The Cedi Distributed Trace library provides the capability to instrument effectful programs such that logical traces can be derived and recorded across physical processes and machines. This instrumentation is expressed in a format that is interoperable with Comcast Money. This library consists of immutable data structures which represent the instrumentation and an interpreter - the TraceAsync[F, A] - which annotates the underlying action (represented as an F[A] where F is the effectful action and A is the result type). The TraceAsync[F, A] can be thought of as a function from a TraceContext (the cursor into the active trace) to an effectful program whose execution you wish to trace (the effectful program can be any F which has an instance of fs2.util.Async[F] in implicit scope, such as fs2.Task). Because fs2.Task is often used as the effectful data type, this library provides a type alias TraceTask[A] for TraceAsync[Task, A] and convenience methods to work with this type alias a TraceTask object.

Design Constraints

This library is implemented using functional data structures and techniques and is best used by similarly constructed programs. It is non-blocking with a small footprint and incurs a reasonably low overhead. No special thread pools or piggybacking on thread locals and the like are employed. dtrace is built on Scala and its core constructs use the Functional Streams for Scala / FS2 library. It is interoperable with Comcast Money. Money is a great library and dtrace was created to complement it, providing a purely functional model where Money has to make some consessions to Java interoperability (it is certainly conceivable that dtrace could at some point be incorporated into Money).

Background

A Money-compliant Distributed Trace is a directed graph of Spans. A Span identifies a branch of the overall Trace representing a logical step or action, executing within the local process. All but the first Span in a Trace has a Parent Span indicating the upstream operation which triggered its child.
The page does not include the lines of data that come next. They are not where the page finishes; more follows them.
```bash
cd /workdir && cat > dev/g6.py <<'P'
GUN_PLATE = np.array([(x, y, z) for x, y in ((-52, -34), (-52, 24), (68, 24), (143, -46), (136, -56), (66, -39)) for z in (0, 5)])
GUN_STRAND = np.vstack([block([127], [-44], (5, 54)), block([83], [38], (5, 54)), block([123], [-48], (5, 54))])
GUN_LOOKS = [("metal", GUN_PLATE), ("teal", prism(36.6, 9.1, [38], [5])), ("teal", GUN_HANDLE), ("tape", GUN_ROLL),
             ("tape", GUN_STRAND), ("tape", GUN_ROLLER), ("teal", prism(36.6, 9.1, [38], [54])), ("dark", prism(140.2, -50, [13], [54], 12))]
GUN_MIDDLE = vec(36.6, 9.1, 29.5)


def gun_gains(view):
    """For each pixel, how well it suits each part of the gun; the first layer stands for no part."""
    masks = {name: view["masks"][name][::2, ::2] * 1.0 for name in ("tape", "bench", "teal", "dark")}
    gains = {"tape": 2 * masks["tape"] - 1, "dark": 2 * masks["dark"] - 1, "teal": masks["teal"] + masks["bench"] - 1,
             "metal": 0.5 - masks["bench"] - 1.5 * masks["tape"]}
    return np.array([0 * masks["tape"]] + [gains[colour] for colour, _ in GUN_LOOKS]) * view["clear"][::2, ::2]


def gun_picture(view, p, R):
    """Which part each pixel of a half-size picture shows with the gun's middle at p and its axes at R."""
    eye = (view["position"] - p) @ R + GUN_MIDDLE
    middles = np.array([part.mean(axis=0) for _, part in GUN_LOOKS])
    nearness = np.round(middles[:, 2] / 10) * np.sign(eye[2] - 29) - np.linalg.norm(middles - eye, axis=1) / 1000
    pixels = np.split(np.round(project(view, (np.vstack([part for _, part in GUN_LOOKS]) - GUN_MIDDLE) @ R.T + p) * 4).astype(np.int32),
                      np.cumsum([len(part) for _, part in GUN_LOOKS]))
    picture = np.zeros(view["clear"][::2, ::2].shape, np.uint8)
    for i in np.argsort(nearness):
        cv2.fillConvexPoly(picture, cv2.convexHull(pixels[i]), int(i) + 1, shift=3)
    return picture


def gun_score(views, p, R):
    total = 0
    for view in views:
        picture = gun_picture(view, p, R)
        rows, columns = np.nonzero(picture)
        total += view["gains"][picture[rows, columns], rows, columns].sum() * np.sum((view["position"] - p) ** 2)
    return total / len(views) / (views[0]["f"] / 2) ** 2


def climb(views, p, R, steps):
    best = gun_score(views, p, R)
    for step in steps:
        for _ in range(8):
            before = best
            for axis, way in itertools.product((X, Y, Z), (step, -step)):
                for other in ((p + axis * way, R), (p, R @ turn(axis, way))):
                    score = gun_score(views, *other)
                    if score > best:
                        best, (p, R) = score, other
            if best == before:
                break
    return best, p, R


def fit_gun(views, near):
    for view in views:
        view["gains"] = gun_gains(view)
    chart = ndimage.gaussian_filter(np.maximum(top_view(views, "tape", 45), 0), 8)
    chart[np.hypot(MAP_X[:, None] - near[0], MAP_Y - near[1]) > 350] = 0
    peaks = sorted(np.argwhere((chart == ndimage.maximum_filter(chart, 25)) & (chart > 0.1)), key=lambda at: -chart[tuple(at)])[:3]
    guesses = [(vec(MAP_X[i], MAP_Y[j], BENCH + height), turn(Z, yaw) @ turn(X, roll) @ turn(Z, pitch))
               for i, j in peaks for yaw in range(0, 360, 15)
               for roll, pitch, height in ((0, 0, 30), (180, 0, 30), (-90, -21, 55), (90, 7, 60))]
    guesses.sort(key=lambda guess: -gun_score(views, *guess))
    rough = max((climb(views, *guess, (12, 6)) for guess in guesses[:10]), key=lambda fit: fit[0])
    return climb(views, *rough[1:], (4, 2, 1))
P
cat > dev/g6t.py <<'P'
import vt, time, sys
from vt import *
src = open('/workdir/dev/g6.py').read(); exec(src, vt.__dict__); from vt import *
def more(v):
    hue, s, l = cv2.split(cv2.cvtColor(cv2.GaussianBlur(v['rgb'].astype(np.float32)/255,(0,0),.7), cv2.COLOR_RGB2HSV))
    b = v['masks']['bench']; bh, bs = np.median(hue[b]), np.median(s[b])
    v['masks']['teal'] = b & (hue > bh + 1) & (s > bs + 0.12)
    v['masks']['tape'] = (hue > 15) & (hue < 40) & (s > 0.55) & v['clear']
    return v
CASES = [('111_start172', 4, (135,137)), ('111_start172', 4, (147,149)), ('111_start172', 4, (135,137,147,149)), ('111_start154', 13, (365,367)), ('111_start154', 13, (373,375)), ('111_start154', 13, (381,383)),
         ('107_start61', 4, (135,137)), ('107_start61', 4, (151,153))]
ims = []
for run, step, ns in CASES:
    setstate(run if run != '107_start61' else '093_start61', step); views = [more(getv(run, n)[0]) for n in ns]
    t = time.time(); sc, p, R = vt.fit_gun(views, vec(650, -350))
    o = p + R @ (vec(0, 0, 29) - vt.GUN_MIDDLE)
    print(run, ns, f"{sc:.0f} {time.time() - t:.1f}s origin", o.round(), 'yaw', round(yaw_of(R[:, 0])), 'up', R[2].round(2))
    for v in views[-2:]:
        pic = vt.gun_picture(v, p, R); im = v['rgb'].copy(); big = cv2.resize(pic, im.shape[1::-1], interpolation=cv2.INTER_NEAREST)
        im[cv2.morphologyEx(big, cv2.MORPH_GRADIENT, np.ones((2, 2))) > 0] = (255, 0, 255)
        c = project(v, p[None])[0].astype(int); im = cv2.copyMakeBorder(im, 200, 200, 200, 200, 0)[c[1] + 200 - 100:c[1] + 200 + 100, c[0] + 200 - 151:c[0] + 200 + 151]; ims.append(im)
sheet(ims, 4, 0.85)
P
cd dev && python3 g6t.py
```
Span's are identified by a unique Span Identifier (SpanId) along with a parent SpanId (and the overall Distributed Trace GUID). A Trace's first Span has a parent SpanId equal to its own. Each Span also consists of metadata about the action, including whether its action executed successfully or failed (and if a failure, details on it), the duration of the action execution in microseconds, where the Span executed (in which application; on which node; in which process; within what environment, etc), and, optionally, individual Notes specific to the Span (e.g., the Note with the Host Address of a cable settop box for an action issuing an initialize command to the device). A logical Trace (for example, "issue an initialize to a settop box") might originate from a business system with its transmission Span passed in an HTTP header to a microservice running in the cloud which executes Spans to query a persistent data store before making a binary RPC call (recorded in a Span) to a second microservice, passing the current trace information in the RPC context, before that second microservice finally issues the initialize command to the settop, ending the Trace. The dtrace library provides a logging Emitter to record the Spans, as they are executed, to the configured logging system in both JSON and text formats but also provides the means by which custom emitters can be provided.

Examples of Use

import fs2.{ Strategy, Task }
import java.util.UUID
import com.ccadllc.cedi.dtrace._
import com.ccadllc.cedi.dtrace.logging.LogEmitter
import com.ccadllc.cedi.dtrace.syntax._
import TraceSystem._

/*
 * Some simple data types for our examples.
 */
case class Result(message: String)
case class Command(action: String)
case class Host(hostName: String)
case class HttpHeader(name: String, value: String)

/*
 * We create an implicit strategy for our effectful `fs2.Task`s.
 */
implicit val strategy: Strategy = Strategy.fromFixedDaemonPool(
  Runtime.getRuntime.availableProcessors * 2, "dtrace-usage-example"
)

/*
 * Near the beginning of the universe, create a `TraceSystem` object to
 * hold the top-level information about the program (application and node name,
 * process identifier, deployment and environment names, etc.)
 */
val traceSystem = TraceSystem(
  identity = Identity(
    Identity.Application("terminal-manager", UUID.randomUUID),
    Identity.Node("terminal-manager8d3w3.mydomain.com", UUID.randomUUID),
    Identity.Process(UUID.randomUUID),
    Identity.Deployment("Ashburn-DC-East"),
    Identity.Environment("production")
  ),
 /* This emitter will write a text entry for each span to "distributed-trace.txt"
  * logger and a JSON entry for each span to "distributed-trace.json" logger; however,
  * it is easy to provide your own emitter by implementing the `TraceSystem.Emitter`
  * trait, which requires providing implementations for two methods:
  *   `def description: String` to provide a description of your emitter and
  *   `def emit[F[_]: Async](tc: TraceContext): F[Unit]` to actually do the work of
  * emitting the current Span to the destination and in the format of your choosing.
  */
  emitter = LogEmitter
)

val cmd = Command("action")
val host = Host("localhost")
val httpHeader = HttpHeader("content-type", "application/json")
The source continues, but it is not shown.